I do transfer handwritten notes into the computer because it makes it easier to do a search when you need to look up particular information. For example, I can type in the name of a person I met with, and it will take me to the notes that I keyboarded in.
In the 21st century, it’s not really handwriting versus keyboarding. But even if the computer keyboard seems so vital, we shouldn’t forget training children, and adults, to keep on writing by hand. I worry at seeing students who just sit in class staring at the lecturer, and bringing out their phones from time to time to shoot a picture of what you’ve written on the whiteboard or blackboard, or slides in your PowerPoint presentation.
Calligraphy
Let me take a detour and look at how the case for handwriting is made even stronger in cultures that use idiographs or individual characters for each word, as in Chinese. The Japanese also use kanji or “Han characters” borrowed from Chinese, together with two syllabary systems called katakana and hiragana.
In these cultures, a student has to learn to write thousands of characters to be considered literate, and I can’t help but think that this is part of the secret of better academic performance from students who go through schools that teach Chinese.

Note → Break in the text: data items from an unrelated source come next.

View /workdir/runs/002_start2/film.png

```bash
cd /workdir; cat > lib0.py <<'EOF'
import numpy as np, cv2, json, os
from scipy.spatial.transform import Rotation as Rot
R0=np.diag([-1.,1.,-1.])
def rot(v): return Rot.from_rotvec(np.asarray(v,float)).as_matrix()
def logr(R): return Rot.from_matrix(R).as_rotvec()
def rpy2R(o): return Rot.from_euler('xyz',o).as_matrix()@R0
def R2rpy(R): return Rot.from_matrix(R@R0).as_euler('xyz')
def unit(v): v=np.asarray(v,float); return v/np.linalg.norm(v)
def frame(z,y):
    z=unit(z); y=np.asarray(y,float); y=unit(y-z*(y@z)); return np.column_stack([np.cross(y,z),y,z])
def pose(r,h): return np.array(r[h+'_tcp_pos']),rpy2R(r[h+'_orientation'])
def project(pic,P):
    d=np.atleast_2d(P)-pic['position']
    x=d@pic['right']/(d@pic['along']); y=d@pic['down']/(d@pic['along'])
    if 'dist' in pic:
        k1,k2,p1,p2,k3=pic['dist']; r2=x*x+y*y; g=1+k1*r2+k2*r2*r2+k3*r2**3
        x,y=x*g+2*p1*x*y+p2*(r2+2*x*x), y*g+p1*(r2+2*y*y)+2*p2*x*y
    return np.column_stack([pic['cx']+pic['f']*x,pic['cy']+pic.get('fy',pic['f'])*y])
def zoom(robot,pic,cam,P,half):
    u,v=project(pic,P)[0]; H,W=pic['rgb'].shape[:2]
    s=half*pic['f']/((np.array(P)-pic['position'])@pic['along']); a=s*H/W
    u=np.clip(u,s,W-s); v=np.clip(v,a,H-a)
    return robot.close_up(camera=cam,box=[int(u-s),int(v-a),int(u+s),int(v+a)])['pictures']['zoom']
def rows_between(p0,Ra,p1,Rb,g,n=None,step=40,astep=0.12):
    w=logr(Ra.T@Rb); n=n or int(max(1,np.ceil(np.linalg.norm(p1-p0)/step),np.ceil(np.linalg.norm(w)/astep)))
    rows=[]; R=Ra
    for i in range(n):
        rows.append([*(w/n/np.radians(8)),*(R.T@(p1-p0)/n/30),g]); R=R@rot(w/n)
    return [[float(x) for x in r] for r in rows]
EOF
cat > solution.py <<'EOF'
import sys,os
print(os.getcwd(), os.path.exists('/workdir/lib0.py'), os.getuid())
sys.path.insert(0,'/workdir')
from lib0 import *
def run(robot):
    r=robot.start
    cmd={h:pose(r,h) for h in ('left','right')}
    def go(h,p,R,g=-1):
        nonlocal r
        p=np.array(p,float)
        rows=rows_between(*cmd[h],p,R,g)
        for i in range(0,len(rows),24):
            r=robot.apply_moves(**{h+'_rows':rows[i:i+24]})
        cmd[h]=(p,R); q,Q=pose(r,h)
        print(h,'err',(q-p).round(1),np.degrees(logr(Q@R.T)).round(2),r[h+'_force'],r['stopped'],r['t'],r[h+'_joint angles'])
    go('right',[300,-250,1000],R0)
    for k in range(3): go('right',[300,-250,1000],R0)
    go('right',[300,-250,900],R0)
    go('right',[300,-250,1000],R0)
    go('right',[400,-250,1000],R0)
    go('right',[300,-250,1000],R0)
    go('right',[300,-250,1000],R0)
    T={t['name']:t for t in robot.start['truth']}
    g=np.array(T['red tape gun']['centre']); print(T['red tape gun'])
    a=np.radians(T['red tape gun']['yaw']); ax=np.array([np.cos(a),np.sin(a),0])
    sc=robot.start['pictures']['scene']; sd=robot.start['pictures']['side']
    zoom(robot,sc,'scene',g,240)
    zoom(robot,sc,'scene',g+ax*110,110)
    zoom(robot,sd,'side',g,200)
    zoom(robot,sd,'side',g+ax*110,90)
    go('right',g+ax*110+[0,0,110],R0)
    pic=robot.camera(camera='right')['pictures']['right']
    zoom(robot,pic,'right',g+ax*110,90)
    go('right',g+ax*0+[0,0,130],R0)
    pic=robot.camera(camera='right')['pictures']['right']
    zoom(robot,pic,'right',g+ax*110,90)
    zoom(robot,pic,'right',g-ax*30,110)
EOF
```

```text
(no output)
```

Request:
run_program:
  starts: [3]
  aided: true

Writing out the characters over and over again to learn the proper sequence of strokes and the correct spacing between the strokes must really exercise the brain.
It’s significant that despite the tediousness of writing out the characters, Chinese and Japanese calligraphy are also promoted as a form of recreation similar to painting. It’s not surprising that Zen practitioners also sometimes take up calligraphy as part of their meditation practice. So handwriting functions both as discipline and as a way of taming the mind.
Calligraphy—the art of handwriting—developed, too, with alphabet-based cultures. I can imagine the early Christian monks finding peace when transcribing the Bible with elaborate calligraphy. Fine Arabic calligraphy is also very much appreciated, often used to write out just one or two words with profound meaning.
As a biological anthropologist, I’d even suggest that the ability to write by hand is probably a milestone in our evolution. When we evolved to become bipedal, standing on two feet rather than using four limbs, we freed our hands to make tools, to gesture (probably an early form of language) and, later, in many cultures, to write, a powerful way of passing on information from one generation to another.
Now the research tells us writing by hand probably also sharpens our thinking ability and skills, helping us to make sense of the world around us and to record, for our children and their children, the many marvels and miracles of the human condition.